On 01/05/2014 11:19 AM, Roger Critchlow wrote:
> Bob Altemeyer's research on right-wing authoritarian (RWA) personalities
> -- pdf at http://home.cc.umanitoba.ca/~altemey/
> <http://home.cc.umanitoba.ca/%7Ealtemey/> -- finds that high scoring
> RWAs suffer from severe cognitive disabilities which essentially render
> them immune to reason.  (Note that "right-wing" here is a technical term
> meaning "adherent of the status quo".)
> 
>     But research reveals that authoritarian followers drive through life
>     under the influence
>     of impaired thinking a lot more than most people do, exhibiting
>     sloppy reasoning,
>     highly compartmentalized beliefs, double standards, hypocrisy,
>     self-blindness, a
>     profound ethnocentrism, and--to top it all off--a ferocious
>     dogmatism that makes it
>     unlikely anyone could ever change their minds with evidence or logic.
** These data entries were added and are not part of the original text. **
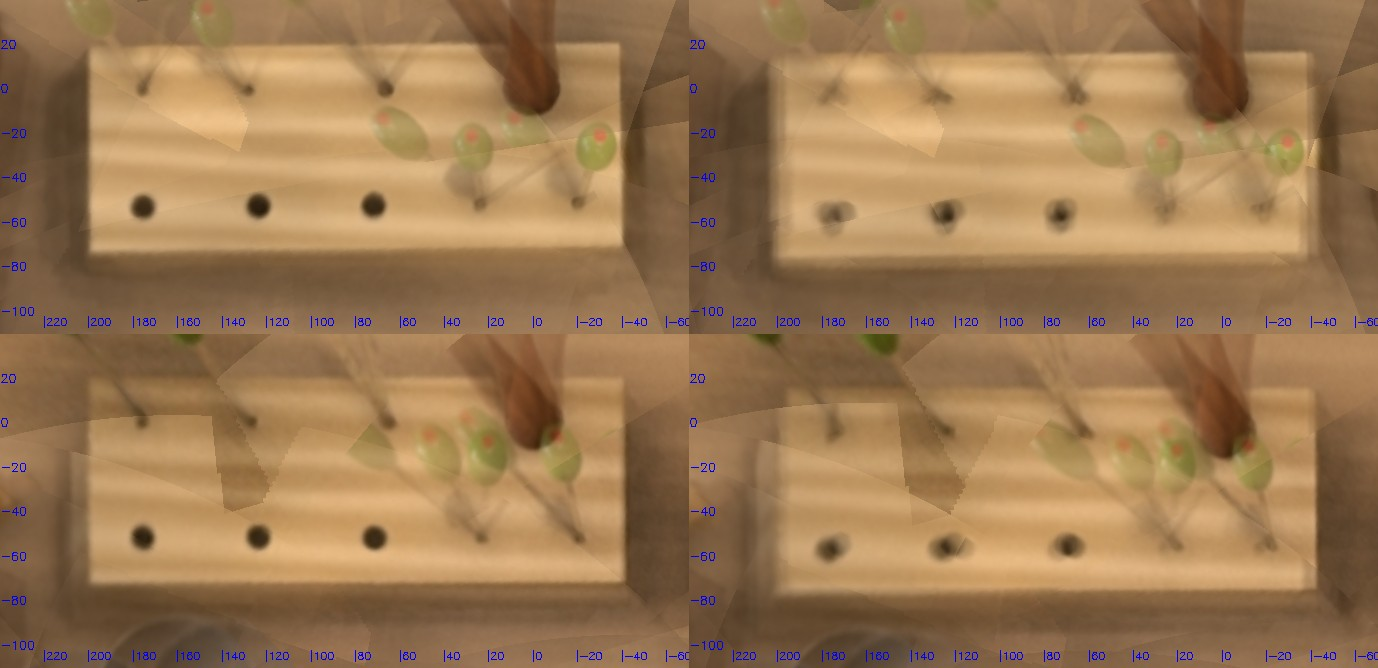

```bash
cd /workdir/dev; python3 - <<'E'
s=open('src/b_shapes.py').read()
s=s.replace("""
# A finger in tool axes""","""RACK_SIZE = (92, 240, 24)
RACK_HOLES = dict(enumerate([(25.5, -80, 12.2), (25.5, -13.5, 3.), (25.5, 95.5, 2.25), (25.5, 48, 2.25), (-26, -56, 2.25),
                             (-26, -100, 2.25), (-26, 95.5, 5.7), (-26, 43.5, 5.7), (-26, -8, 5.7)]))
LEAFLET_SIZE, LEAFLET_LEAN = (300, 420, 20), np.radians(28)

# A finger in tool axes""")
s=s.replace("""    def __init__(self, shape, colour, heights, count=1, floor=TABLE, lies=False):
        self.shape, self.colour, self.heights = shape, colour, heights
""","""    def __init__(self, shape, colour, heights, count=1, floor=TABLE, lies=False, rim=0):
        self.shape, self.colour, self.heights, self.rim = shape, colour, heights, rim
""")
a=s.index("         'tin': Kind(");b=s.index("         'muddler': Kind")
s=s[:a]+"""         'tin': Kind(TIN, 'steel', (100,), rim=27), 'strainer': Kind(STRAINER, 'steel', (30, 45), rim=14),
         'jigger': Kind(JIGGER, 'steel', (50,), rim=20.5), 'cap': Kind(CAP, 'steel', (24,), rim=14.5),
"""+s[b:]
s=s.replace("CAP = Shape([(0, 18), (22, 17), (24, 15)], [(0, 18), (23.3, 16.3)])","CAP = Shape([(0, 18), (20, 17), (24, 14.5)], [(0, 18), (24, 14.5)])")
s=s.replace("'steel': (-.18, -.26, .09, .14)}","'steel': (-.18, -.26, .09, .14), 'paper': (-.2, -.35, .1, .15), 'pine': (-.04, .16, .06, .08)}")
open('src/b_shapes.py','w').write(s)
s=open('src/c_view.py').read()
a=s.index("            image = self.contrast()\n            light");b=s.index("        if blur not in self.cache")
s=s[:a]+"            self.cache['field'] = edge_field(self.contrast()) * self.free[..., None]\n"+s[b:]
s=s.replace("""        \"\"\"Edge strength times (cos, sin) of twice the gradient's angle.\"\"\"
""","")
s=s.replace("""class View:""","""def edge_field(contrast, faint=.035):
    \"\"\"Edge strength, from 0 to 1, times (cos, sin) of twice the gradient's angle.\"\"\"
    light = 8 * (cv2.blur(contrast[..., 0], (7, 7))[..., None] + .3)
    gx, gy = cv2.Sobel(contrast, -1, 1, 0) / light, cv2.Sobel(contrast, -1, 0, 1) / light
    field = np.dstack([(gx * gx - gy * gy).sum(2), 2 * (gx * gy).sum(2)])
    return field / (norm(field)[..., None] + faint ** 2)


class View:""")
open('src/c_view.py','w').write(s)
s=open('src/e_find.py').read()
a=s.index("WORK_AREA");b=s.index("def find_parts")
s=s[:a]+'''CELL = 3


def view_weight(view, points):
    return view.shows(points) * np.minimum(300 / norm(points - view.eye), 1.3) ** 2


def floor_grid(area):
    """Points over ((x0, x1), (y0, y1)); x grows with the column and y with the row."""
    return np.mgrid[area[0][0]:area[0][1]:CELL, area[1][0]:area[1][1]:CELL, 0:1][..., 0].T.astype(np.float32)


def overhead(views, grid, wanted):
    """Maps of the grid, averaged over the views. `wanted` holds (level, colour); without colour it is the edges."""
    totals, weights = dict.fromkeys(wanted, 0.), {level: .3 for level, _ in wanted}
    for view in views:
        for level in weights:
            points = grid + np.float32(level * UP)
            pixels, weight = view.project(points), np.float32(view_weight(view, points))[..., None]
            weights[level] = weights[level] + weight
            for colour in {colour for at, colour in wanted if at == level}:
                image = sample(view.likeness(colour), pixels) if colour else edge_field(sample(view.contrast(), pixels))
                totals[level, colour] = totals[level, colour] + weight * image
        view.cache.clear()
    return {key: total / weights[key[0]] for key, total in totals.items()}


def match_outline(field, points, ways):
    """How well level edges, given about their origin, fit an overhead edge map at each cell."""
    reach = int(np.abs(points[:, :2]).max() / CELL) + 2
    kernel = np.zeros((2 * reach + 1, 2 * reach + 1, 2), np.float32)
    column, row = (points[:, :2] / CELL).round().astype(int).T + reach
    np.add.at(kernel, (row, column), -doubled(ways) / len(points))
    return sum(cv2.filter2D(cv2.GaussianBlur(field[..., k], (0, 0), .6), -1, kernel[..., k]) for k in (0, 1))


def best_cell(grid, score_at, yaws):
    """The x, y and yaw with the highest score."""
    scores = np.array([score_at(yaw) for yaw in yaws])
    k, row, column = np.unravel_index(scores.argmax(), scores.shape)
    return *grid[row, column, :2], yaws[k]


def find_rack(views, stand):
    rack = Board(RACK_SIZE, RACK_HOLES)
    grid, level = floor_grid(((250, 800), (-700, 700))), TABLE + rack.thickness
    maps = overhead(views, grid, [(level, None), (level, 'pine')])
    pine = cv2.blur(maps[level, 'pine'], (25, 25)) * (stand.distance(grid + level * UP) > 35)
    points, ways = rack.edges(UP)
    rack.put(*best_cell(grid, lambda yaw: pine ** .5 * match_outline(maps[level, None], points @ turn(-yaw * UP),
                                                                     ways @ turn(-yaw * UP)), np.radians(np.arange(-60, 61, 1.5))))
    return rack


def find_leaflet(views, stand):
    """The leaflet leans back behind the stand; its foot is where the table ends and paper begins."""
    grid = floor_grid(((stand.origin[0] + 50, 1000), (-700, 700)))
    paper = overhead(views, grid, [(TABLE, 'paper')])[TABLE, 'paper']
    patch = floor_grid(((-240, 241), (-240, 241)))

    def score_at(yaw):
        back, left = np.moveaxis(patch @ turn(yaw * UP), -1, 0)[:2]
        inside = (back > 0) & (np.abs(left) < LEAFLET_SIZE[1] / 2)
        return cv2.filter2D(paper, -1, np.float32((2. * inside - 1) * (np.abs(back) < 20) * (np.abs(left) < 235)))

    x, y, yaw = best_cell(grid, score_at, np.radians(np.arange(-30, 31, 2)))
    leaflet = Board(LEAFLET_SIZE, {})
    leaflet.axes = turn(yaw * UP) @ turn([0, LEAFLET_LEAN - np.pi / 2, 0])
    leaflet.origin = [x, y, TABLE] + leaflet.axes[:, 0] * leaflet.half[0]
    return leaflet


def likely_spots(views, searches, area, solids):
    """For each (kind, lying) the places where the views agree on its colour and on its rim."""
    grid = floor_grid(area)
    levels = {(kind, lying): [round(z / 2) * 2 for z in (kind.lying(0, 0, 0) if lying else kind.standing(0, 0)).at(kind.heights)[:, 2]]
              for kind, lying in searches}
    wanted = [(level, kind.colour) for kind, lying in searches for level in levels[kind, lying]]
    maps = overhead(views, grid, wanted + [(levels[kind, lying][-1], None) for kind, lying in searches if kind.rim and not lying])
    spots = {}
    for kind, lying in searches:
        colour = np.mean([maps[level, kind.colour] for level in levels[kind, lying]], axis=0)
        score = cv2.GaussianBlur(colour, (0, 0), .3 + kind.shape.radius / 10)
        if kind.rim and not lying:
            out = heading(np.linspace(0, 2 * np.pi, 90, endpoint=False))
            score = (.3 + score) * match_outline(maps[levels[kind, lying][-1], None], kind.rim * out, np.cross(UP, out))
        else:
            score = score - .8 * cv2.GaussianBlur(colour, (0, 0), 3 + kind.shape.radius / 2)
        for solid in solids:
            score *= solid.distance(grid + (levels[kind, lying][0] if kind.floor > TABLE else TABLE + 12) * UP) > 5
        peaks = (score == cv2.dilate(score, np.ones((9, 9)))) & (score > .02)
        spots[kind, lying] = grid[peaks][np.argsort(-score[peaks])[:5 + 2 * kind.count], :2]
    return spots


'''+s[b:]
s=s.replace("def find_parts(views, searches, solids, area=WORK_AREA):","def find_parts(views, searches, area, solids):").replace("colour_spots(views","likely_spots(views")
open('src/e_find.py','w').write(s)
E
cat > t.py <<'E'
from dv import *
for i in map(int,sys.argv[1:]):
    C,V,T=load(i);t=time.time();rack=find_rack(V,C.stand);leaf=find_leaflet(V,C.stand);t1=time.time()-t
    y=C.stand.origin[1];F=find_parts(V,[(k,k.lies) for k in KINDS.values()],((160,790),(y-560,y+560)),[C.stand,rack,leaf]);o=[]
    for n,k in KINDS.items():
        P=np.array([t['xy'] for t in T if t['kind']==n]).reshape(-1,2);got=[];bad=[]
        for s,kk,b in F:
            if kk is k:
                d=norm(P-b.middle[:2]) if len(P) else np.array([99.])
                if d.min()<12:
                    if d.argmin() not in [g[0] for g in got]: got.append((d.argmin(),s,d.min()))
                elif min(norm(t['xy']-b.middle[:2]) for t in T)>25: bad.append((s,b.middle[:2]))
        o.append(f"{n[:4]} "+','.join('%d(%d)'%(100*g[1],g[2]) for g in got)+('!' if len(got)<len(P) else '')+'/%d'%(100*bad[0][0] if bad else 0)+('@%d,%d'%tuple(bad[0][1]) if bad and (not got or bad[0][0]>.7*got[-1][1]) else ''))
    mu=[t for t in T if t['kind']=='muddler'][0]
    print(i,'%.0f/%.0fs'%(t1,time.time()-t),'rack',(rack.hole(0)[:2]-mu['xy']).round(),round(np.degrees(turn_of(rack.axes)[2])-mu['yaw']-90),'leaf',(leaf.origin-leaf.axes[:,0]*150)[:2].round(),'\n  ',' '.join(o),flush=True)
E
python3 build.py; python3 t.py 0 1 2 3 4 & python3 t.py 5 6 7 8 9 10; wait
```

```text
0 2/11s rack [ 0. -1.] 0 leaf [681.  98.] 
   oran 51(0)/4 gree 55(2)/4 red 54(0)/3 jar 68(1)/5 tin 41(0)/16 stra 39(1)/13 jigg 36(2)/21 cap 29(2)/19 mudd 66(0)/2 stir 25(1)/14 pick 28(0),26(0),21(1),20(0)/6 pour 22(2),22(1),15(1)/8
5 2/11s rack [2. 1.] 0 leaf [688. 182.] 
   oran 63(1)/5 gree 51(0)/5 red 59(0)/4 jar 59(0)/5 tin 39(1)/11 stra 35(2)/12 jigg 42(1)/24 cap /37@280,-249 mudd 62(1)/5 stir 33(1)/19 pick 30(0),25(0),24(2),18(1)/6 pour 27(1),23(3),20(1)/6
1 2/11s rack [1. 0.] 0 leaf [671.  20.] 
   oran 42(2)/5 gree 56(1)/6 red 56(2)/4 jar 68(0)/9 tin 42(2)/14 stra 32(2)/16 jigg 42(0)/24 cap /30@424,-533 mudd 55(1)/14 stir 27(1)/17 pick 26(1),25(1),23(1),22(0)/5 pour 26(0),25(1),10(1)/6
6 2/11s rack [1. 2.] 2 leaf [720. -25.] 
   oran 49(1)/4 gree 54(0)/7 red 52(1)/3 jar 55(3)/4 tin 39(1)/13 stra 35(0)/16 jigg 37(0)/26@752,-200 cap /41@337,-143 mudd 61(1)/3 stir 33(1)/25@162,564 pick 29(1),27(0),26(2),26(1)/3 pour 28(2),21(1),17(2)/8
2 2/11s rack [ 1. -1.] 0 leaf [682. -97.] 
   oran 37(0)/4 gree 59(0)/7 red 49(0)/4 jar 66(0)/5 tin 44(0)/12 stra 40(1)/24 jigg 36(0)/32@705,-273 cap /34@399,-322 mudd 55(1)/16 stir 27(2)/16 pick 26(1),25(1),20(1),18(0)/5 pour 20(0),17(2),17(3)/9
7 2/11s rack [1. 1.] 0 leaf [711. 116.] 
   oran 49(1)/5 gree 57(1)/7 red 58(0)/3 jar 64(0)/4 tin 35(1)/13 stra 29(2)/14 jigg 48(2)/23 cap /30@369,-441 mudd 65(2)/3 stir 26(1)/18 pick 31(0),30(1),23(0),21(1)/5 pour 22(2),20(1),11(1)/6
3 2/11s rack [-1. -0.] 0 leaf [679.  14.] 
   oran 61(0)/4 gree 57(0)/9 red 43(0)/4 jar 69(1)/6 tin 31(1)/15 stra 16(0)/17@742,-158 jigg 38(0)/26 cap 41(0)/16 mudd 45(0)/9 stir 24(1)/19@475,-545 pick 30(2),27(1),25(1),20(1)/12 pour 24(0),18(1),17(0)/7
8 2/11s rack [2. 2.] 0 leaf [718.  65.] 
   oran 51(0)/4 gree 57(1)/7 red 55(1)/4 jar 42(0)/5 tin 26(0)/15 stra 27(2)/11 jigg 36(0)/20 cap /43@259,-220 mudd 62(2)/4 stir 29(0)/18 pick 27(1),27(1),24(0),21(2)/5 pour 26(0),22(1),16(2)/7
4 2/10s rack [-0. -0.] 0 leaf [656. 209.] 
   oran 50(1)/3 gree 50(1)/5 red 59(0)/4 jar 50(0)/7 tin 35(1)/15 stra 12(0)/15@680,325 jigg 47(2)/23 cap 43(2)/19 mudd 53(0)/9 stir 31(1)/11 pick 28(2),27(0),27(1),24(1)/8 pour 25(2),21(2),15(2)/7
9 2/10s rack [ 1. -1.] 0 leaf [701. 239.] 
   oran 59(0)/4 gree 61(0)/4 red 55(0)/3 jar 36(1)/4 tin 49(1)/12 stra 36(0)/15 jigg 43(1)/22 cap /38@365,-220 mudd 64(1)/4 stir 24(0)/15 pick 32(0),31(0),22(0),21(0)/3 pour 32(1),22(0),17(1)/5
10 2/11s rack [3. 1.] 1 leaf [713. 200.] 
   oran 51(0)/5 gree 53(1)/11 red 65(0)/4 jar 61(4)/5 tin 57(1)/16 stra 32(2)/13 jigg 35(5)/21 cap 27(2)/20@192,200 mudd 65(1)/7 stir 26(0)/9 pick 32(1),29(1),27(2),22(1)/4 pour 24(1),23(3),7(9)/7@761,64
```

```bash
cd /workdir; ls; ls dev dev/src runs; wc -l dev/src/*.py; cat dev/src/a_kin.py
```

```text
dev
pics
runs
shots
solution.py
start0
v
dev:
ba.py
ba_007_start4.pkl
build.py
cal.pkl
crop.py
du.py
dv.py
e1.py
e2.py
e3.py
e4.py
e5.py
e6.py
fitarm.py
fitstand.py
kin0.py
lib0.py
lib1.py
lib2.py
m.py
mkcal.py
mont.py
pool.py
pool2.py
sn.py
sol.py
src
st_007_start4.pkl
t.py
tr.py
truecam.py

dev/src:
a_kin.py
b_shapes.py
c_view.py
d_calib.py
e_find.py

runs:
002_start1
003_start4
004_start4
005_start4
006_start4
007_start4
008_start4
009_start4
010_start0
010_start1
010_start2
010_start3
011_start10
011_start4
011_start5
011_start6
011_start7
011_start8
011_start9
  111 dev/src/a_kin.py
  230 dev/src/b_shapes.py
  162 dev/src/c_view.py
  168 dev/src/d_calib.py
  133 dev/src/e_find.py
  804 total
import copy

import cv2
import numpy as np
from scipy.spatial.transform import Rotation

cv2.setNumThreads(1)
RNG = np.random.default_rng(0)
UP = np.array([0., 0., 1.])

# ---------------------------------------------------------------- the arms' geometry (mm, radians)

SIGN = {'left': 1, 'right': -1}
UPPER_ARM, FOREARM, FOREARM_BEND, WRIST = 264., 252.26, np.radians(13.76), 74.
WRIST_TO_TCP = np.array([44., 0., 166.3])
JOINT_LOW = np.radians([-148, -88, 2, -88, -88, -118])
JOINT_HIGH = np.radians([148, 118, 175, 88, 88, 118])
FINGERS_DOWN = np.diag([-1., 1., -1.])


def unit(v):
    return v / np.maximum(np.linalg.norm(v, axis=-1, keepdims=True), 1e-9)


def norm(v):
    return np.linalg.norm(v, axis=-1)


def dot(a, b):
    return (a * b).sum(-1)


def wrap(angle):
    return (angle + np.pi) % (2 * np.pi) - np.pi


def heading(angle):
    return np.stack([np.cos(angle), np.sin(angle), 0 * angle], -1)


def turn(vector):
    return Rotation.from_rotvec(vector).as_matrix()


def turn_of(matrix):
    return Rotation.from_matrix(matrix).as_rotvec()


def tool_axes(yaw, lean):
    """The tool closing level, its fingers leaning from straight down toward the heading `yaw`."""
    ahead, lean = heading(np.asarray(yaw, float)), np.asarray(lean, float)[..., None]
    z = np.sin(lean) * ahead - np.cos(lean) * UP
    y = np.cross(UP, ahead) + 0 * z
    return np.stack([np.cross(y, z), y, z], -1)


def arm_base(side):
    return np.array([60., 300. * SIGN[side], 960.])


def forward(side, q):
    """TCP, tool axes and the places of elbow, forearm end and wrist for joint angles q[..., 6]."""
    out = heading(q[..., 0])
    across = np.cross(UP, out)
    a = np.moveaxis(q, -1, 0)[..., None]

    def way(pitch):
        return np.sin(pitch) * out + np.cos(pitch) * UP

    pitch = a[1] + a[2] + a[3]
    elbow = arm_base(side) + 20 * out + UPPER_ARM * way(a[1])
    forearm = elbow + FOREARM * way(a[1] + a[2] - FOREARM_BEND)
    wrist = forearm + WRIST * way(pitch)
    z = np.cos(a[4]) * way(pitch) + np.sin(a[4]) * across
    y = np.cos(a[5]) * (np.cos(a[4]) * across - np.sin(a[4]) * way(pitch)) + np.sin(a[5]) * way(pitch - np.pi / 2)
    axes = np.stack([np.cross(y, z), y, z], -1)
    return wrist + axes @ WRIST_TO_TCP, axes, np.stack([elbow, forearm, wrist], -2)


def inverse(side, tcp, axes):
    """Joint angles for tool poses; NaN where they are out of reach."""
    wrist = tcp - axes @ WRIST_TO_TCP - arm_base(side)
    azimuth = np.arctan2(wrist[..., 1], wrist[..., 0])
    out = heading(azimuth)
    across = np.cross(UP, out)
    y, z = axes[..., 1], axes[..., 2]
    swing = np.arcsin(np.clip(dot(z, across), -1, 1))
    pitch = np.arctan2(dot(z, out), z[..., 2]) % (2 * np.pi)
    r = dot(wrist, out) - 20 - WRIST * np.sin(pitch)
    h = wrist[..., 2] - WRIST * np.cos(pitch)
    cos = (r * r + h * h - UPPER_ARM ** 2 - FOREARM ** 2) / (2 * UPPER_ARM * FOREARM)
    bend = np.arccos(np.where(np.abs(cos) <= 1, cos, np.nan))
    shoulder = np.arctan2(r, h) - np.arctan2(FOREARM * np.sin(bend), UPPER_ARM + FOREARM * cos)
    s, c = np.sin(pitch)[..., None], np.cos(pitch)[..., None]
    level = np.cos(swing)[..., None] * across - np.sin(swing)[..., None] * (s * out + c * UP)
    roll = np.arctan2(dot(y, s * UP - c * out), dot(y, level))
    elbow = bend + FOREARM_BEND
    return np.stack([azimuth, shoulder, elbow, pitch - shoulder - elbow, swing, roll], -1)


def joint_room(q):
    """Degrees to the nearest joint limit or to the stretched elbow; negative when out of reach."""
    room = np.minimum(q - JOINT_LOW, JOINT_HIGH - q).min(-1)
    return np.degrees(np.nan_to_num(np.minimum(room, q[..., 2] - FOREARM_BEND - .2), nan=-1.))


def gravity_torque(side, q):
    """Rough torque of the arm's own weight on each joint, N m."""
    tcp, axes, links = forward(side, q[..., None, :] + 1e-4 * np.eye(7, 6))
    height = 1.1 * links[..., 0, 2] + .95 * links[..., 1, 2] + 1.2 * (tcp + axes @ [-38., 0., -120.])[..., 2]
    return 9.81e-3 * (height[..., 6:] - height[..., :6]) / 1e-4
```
Excellent!  This helps refine "reasoning about reasoning" in the way
that worries me.  The idea being that a "brain in a vat" might still be
rational in some technical/strict sense of the word.  But that's not
what normal people mean when they _use_ the word "rational."  What
normal people mean is a combination of the ability to "think well" and
be open to multiple options.  It seems like the "openness" is the
fulcrum of the concept.

One of the aspects that worries me most is the _surety_ with which most
people go about their daily thinking.  But I find this in lots of people
who would normally be considered quite rational.  To me, it doesn't much
matter how intelligent one is, or how many facts they may claim to have
at their fingertips.  What matters is the confidence with which they
hold their own beliefs.  The more confident you are, the _less_ rational
you are.

> Just because there is a reason to be a lynch mob doesn't make a lynch
> mob reasonable.  I think you're confounding the rationality of
> explanation with the rationality of the explained.

I don't know what you mean, here, which probably means you're right
about my conflation. ;-)  The use of "reason" to mean _cause_ seems like
an abuse of the word.  So, I read what you write as "Just because there
is cause to be a lynch mob doesn't make a lynch mob reasonable."  And, I
fully agree with that rewriting.  But I don't know that's what you meant.